Fantasmi [3] di Uduvicio Atanagi

FU QUANDO SI AMMALÒ CHE MIA MADRE INIZIÒ A PARLARE DELLO SPAZIO

Fu quando si ammalò  che mia madre iniziò a parlare dello spazio.
Lo spazio diceva, milioni di pianeti, diceva, anzi no miliardi, diceva.
Io la guardavo e mi perdevo nella sua bellezza, mi perdevo nel modo in cui parlava e mentre parlava vedevo lo spazio, vedevo il buio infinito e luminoso e le esplosioni immense e accecanti che nessuno poteva vedere né sentire, vedevo le navi spaziali, i cilindri volanti entrare e uscire dai vulcani di pianeti ghiacciati, dai deserti lavici di pianeti infuocati, sentivo silenzi immensi e poi melodie impossibili e poi le stelle e la scia delle comete che sono le lumache dello spazio, diceva.
Dobbiamo prepararci, diceva, è lì che devo andare, diceva.
Sedevamo per ore sul divano davanti alla televisione, mi stava così vicina che sentivo il suo calore e il suo respiro e delle volte le guardavo la pancia e la vedevo salire e scendere, salire e scendere lenta, lentissima insieme al suo respiro che si faceva profondo.
Mi ricordo il suo odore, mi ricordo il suo profilo, i suoi occhi dove lo schermo si rifletteva come un piccolo rettangolo luminoso dentro a un lago nero, il suo naso bagnato dalla luce della televisione che si rifletteva sul plexiglas trasparente.

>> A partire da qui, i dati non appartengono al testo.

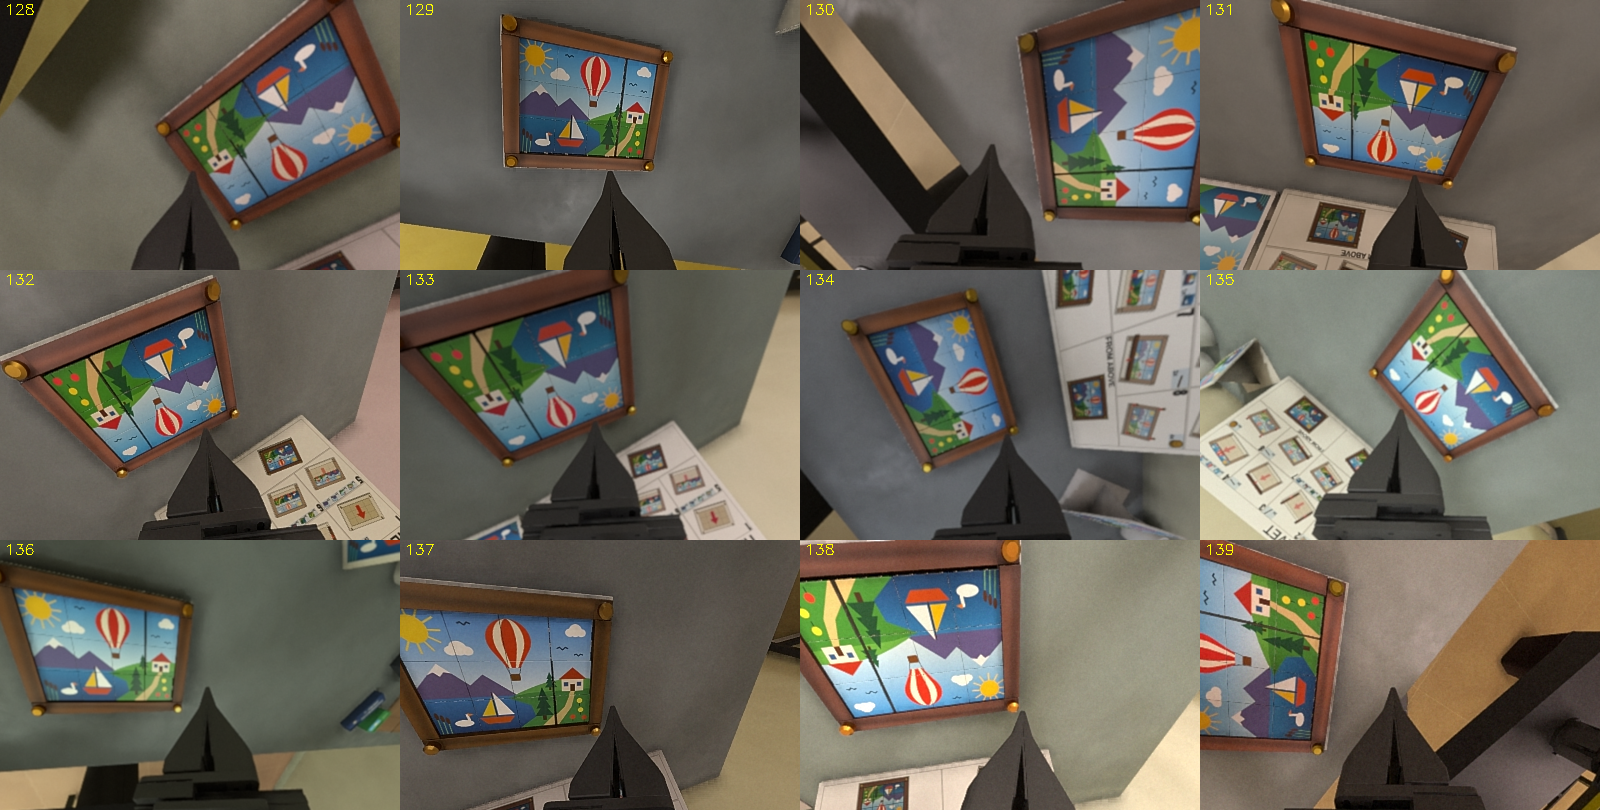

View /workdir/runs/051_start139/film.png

Avevamo un casco spaziale, è un casco spaziale, diceva, e due grosse tute di plastica che servivano per non bruciare quando attraversavi l’atmosfera.
Non devi avere paura, diceva.
Non devi mai avere paura.
Ma tornerai? Le chiedevo? Ma mi lasci qui? Lei mi stringeva forte le mani, le sue mani erano erano ruvide sopra e morbide sotto, le sue mani erano morbide e fredde ma dopo poco diventavano calde.

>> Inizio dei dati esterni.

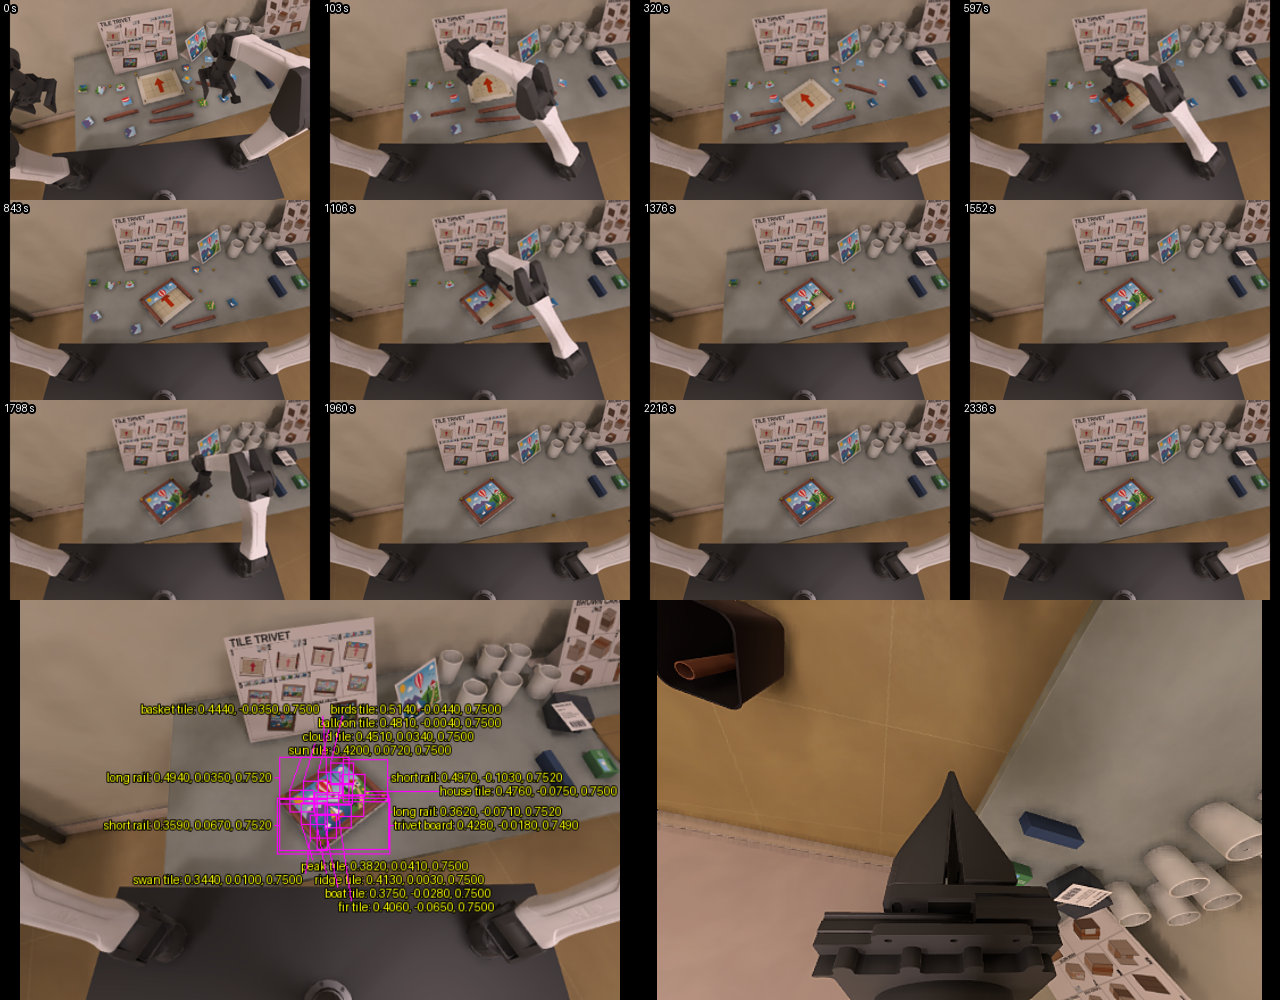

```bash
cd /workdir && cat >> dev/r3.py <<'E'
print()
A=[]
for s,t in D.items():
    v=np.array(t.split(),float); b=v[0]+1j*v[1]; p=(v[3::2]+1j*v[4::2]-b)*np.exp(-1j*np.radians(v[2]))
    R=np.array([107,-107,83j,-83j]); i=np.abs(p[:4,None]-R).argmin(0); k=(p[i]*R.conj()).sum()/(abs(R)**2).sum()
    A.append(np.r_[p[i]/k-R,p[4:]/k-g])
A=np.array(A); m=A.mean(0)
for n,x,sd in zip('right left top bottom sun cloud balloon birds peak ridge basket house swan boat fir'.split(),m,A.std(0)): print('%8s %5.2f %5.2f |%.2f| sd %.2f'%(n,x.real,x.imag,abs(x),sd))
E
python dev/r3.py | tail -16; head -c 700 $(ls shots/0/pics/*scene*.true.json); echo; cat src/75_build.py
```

Non avere paura, diceva. Quando diceva così gli occhi le diventavano un po’ più luminosi e un po’ più bagnati a me mi sembrava di vederci dentro un mare alieno, una galassia lontana, uno spazio infinito.

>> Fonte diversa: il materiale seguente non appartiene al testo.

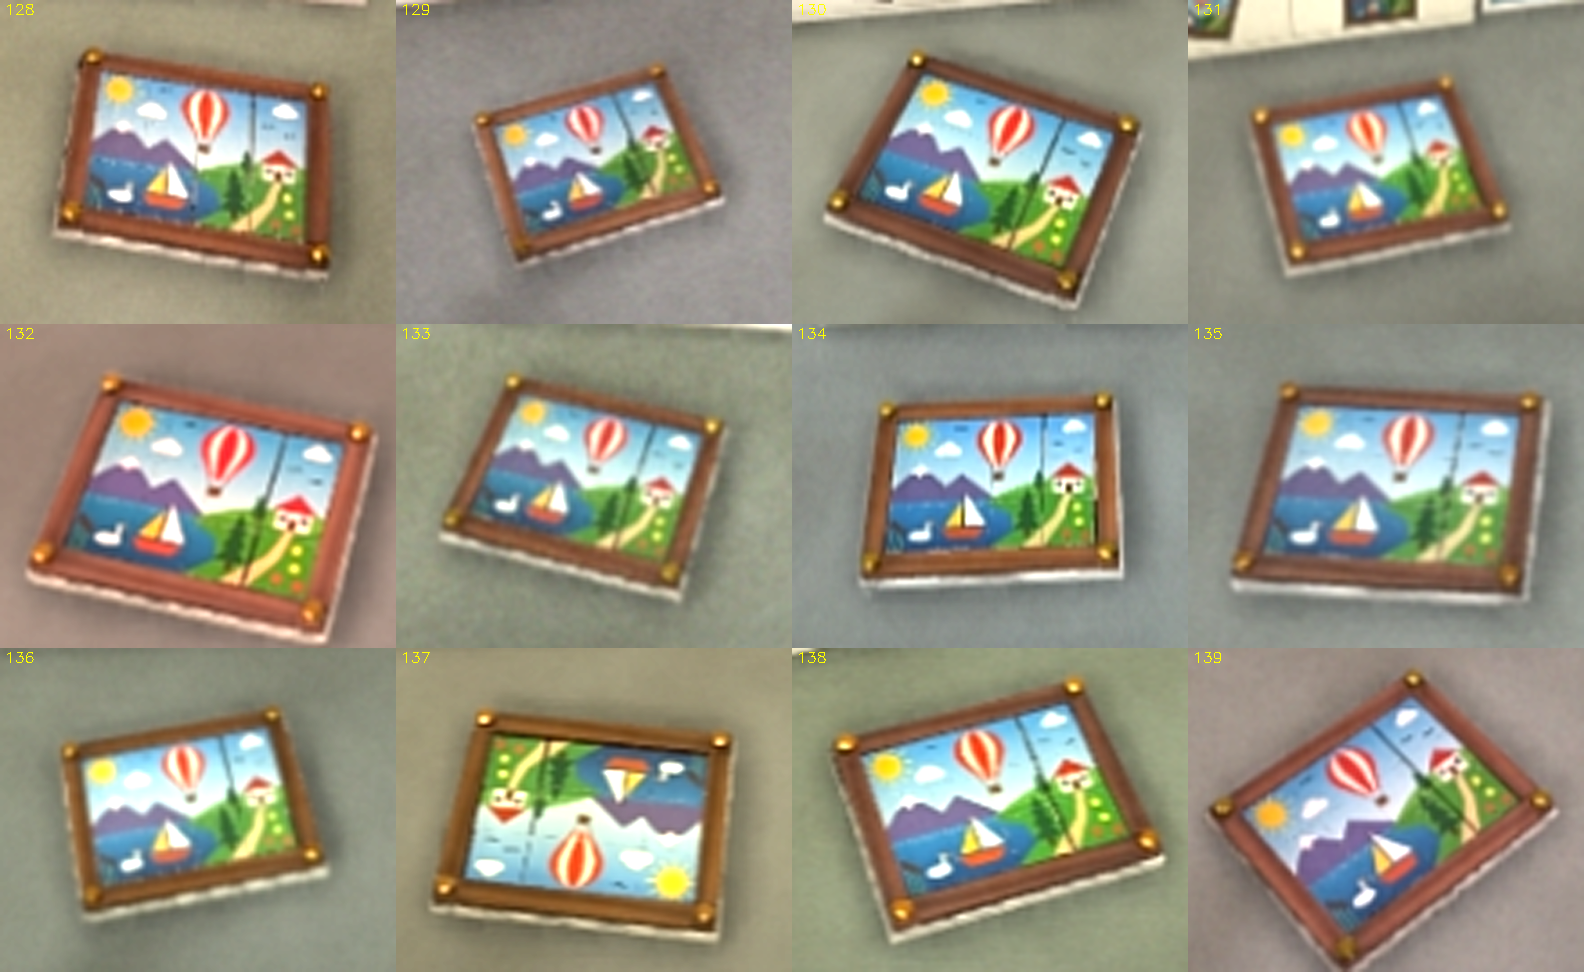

Diventò sempre più magra, la notte non riusciva più a dormire, diceva che era solo così che poteva andare nello spazio, il suo corpo si stava abituando.
Quando morì la guardai distesa sul letto, sembrava viva, io mi chiedevo come facesse ad andare nello spazio, mi chiedevo se forse era una cosa che si faceva con la mente o con l’anima ma allora a cosa servivano le tute? Quando morì nel cuore mi venne un buco che non si è ancora riempito, che non si riempirà mai.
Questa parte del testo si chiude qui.